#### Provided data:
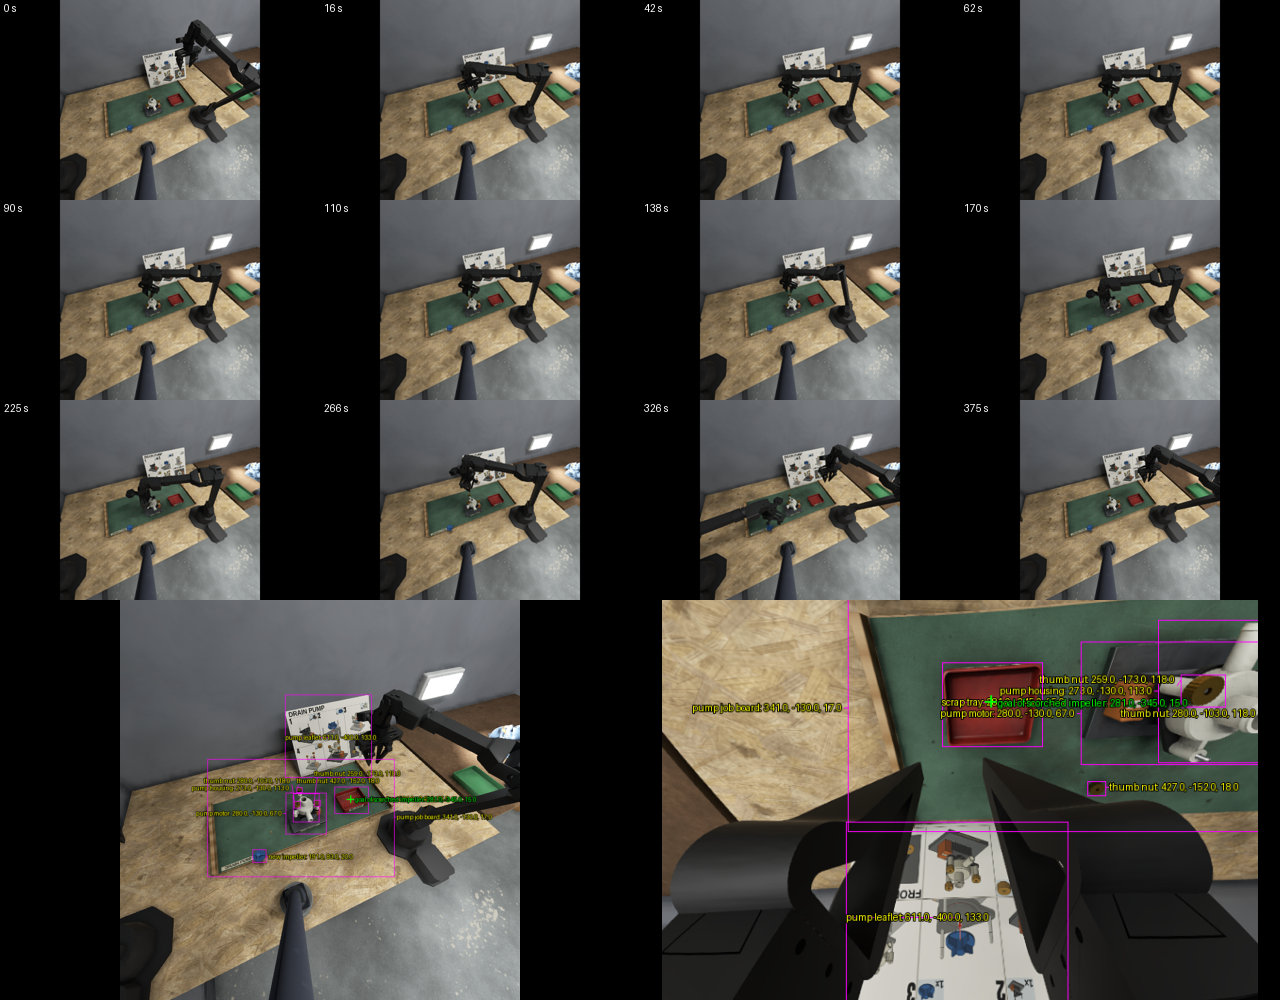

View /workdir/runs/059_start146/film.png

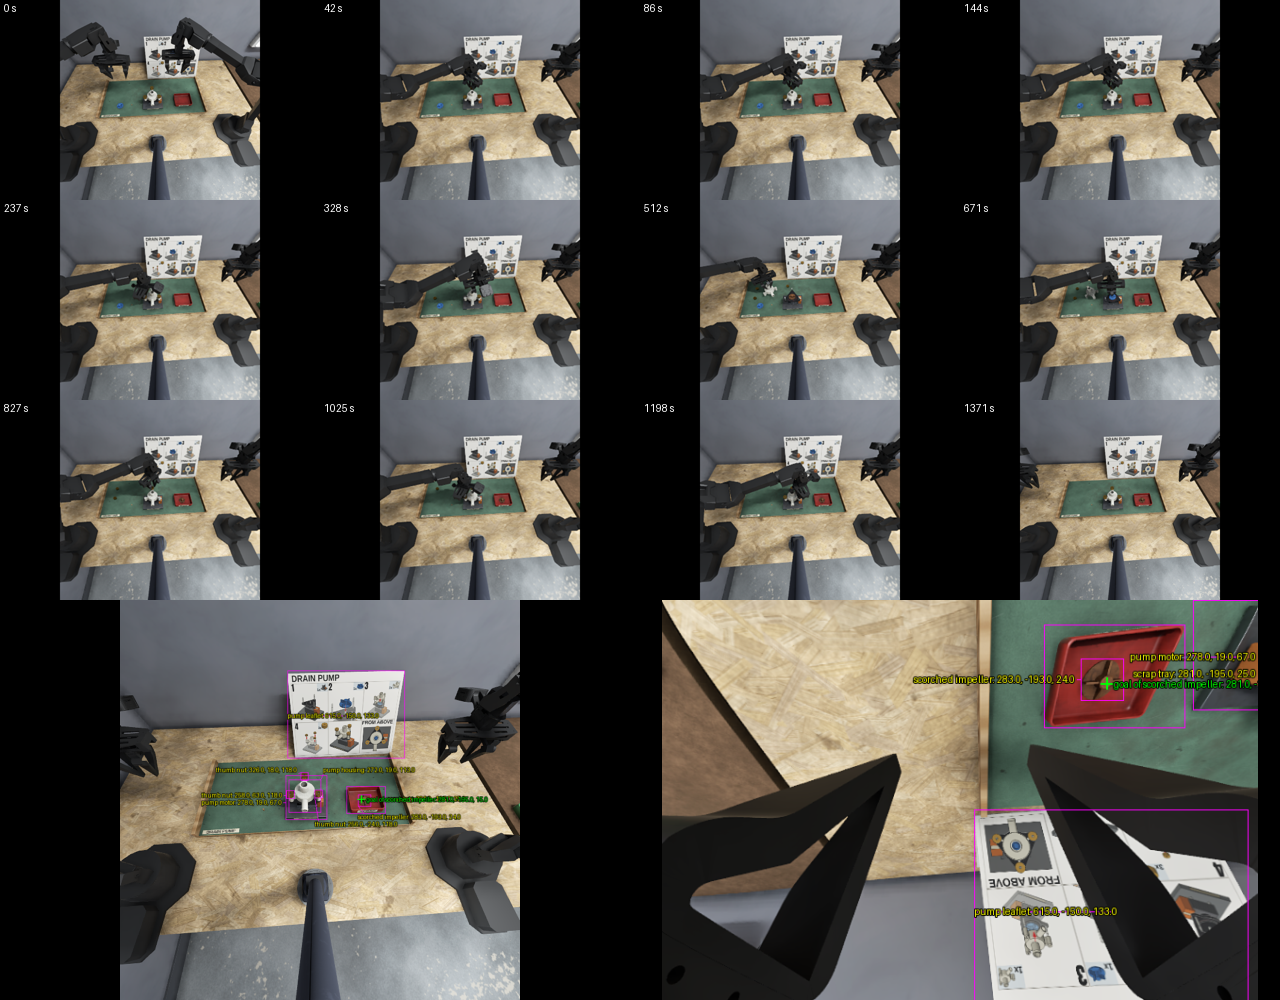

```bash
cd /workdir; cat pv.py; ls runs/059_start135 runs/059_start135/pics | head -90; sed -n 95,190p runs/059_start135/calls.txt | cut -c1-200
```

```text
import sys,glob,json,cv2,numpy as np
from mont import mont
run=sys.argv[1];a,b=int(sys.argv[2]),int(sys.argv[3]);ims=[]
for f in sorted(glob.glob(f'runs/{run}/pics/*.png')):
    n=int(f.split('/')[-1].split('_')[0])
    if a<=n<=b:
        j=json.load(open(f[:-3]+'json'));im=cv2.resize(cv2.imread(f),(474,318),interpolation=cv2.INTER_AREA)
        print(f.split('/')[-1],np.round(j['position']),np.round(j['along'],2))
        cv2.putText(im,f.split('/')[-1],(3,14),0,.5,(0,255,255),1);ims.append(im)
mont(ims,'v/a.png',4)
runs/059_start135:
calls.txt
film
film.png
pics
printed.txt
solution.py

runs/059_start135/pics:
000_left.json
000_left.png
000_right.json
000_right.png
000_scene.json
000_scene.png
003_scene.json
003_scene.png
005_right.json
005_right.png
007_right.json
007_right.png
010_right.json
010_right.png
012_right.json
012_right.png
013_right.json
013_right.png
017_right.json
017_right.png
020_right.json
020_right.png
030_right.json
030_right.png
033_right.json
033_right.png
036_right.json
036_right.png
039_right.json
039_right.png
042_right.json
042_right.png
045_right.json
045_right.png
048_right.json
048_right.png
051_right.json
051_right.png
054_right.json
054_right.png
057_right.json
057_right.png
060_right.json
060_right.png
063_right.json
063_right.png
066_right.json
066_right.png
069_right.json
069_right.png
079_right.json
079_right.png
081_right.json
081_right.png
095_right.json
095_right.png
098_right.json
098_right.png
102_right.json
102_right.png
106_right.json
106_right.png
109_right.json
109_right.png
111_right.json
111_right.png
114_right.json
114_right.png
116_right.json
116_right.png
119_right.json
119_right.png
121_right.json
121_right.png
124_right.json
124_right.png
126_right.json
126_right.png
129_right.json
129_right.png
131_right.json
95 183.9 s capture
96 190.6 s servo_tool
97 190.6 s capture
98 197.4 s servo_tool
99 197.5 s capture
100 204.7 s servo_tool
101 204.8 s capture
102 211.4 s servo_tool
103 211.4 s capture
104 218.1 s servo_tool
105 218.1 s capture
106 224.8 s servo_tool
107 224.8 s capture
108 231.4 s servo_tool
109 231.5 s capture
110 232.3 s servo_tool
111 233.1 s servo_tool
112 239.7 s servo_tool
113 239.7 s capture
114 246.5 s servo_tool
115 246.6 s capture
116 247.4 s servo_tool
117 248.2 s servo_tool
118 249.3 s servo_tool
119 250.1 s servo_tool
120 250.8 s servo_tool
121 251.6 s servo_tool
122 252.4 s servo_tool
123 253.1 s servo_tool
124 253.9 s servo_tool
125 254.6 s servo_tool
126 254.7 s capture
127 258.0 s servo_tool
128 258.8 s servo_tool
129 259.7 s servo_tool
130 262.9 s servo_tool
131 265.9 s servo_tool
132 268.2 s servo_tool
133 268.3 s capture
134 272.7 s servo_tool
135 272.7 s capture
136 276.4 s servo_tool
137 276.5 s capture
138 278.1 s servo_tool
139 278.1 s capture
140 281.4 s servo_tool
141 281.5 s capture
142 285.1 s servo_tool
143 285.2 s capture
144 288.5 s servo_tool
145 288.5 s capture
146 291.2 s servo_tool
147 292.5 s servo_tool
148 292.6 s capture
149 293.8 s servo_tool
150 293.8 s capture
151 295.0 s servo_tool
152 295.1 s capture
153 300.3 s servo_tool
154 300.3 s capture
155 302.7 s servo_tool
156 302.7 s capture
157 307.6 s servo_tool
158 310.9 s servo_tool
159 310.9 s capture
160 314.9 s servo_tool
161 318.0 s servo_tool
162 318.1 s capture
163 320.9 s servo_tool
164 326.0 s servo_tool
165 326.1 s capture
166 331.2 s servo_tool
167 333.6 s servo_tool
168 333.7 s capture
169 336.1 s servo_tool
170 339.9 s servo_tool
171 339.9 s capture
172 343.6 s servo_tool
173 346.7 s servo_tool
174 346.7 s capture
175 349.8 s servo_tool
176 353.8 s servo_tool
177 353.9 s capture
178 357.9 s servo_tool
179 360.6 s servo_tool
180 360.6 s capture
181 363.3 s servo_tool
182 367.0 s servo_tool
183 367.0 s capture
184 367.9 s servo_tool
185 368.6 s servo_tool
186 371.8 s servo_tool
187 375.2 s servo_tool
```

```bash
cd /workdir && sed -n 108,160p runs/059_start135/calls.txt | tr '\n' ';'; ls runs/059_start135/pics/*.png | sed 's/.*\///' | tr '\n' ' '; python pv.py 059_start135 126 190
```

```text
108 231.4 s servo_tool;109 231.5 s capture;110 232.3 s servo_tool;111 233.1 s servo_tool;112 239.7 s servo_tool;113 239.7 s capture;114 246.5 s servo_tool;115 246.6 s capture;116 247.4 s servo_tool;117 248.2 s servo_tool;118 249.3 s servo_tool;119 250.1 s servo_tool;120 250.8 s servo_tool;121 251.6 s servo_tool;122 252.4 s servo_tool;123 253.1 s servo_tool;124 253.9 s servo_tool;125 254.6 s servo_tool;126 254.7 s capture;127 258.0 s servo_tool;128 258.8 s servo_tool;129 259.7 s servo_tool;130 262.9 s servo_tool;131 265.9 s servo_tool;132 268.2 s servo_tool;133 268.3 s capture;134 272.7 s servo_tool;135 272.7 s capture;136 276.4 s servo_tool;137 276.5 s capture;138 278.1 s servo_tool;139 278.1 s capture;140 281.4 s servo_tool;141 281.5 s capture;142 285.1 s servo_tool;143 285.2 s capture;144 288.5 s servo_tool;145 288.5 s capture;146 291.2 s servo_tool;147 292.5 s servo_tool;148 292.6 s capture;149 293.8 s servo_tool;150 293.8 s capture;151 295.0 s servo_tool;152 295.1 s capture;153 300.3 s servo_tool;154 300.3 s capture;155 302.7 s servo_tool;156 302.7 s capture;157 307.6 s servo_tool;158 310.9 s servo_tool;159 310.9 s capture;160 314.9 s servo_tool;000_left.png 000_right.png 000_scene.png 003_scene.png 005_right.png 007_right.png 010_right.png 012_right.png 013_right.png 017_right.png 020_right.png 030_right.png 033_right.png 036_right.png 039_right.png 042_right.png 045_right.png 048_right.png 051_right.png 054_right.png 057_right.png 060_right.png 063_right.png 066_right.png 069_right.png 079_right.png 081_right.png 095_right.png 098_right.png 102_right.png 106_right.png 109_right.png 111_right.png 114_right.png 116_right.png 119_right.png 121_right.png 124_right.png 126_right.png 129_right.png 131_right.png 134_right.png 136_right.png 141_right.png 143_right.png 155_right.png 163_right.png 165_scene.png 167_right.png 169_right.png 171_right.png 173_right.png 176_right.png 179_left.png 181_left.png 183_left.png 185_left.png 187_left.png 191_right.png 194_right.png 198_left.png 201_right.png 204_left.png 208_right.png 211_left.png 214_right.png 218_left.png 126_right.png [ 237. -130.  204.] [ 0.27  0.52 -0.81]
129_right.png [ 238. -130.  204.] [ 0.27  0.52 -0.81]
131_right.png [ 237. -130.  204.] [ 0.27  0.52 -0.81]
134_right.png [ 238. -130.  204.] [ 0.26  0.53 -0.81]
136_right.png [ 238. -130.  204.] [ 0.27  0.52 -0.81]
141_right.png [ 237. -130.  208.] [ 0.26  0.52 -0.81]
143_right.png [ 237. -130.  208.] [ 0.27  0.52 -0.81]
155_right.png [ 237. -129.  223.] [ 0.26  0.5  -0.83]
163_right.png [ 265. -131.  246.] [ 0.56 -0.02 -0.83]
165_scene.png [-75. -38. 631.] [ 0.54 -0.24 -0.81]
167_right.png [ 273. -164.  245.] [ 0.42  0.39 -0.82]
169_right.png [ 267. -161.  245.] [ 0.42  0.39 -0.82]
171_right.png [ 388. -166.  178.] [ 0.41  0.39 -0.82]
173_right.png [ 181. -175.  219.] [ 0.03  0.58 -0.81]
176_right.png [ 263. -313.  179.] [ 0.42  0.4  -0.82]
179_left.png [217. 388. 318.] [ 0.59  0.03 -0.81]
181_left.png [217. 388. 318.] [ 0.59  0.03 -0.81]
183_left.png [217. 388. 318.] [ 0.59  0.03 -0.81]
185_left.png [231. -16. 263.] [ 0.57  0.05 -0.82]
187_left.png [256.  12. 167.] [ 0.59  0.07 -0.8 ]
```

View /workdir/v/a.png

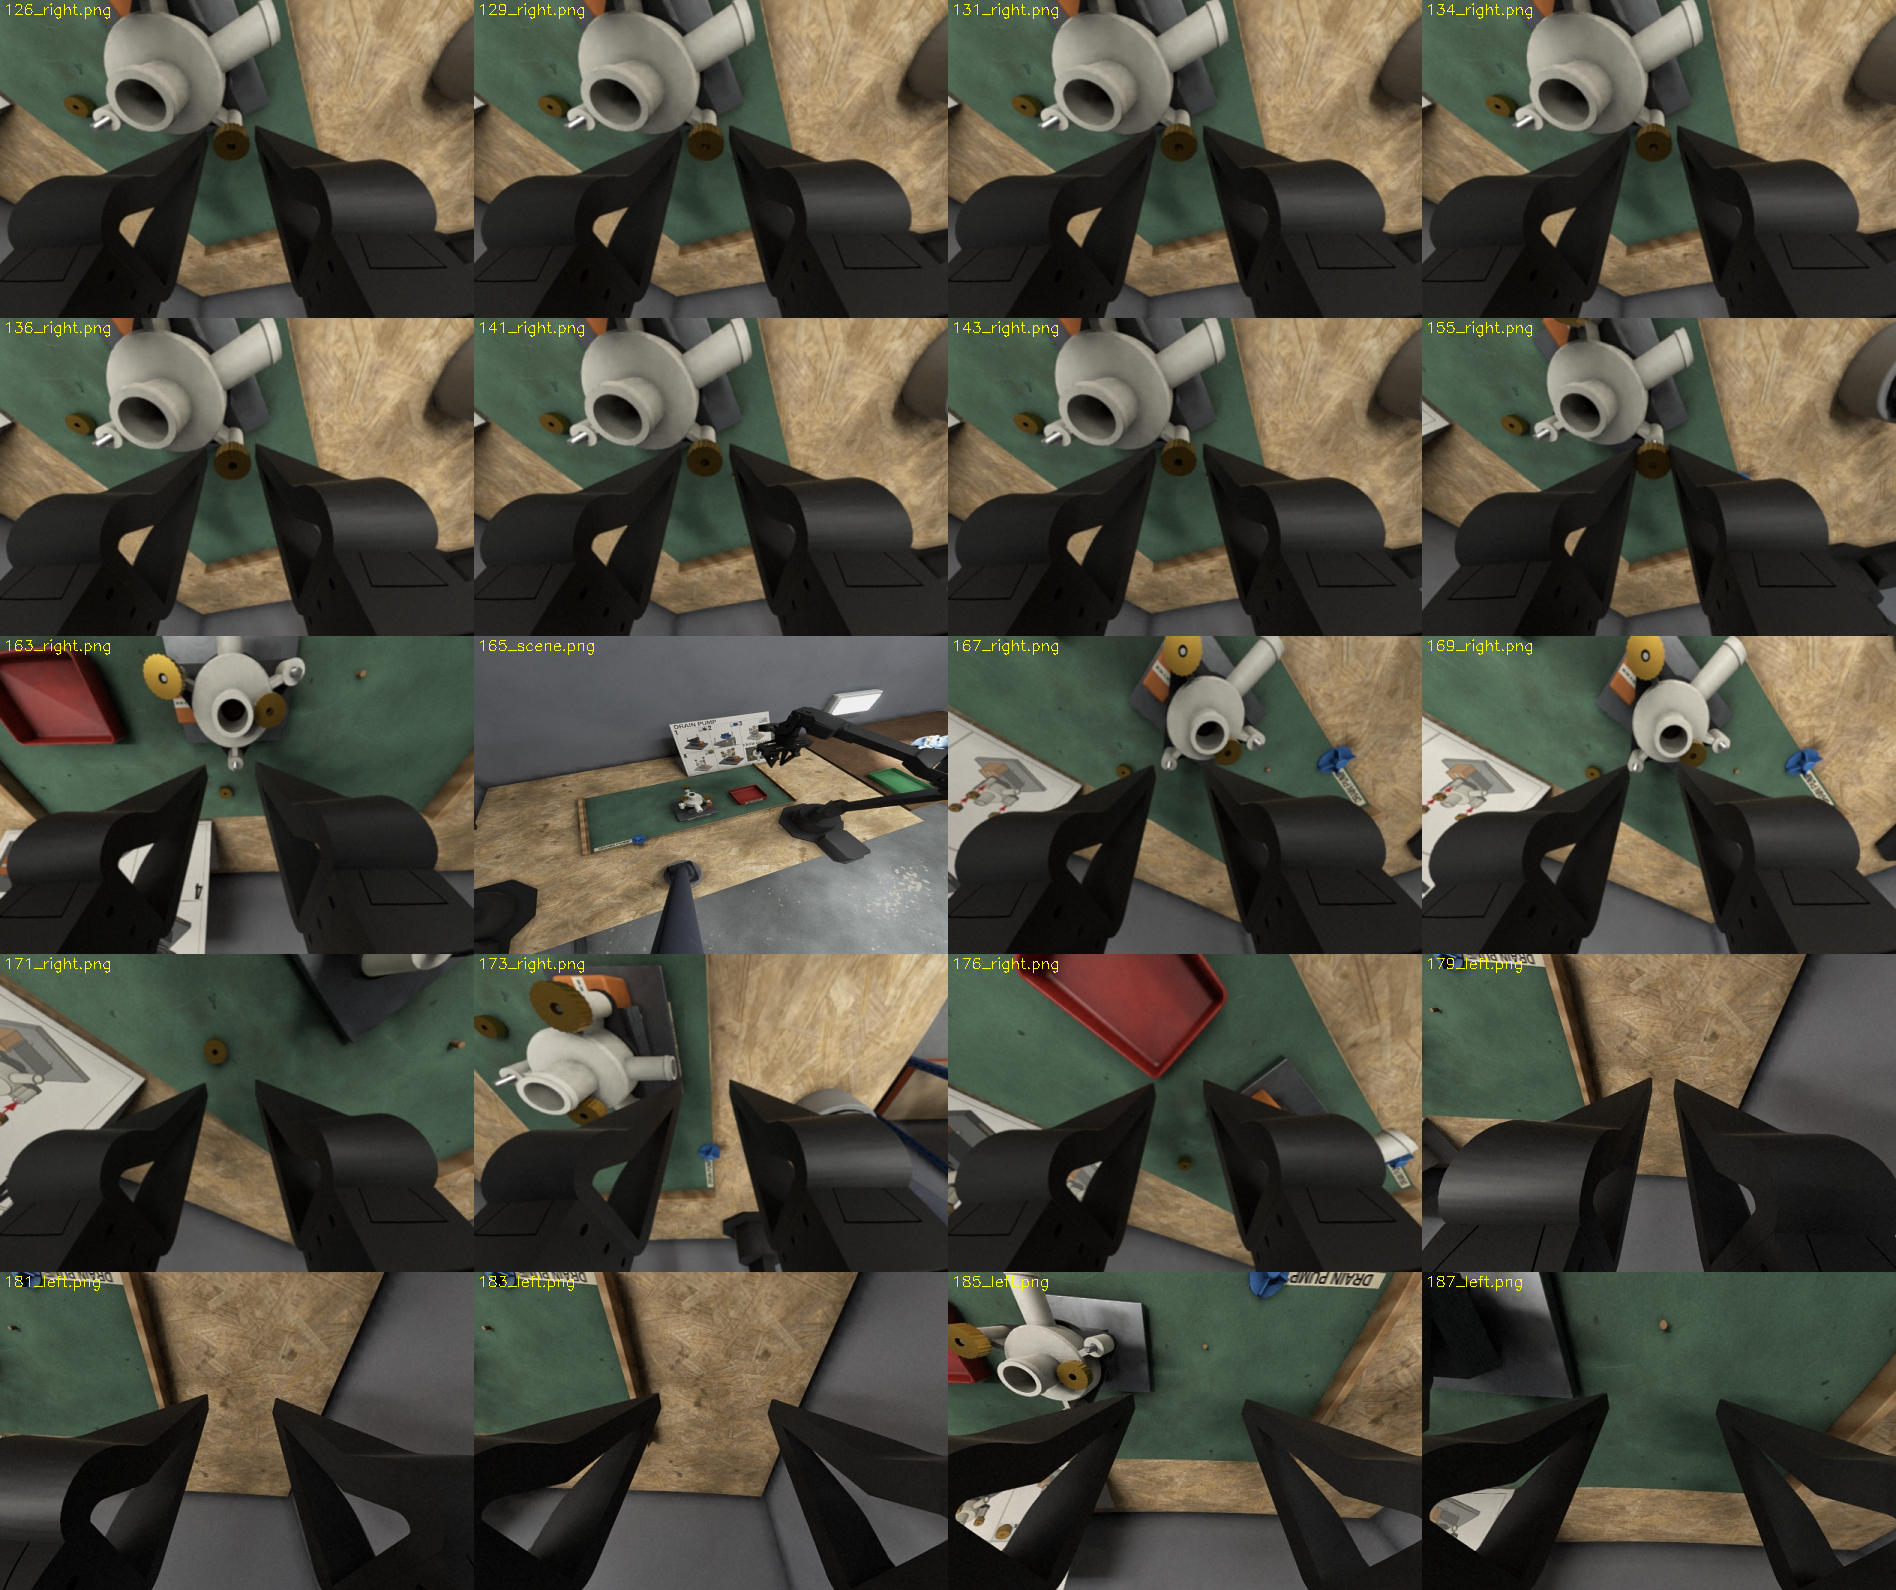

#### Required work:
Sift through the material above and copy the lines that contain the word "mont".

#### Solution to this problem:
from mont import mont
mont(ims,'v/a.png',4)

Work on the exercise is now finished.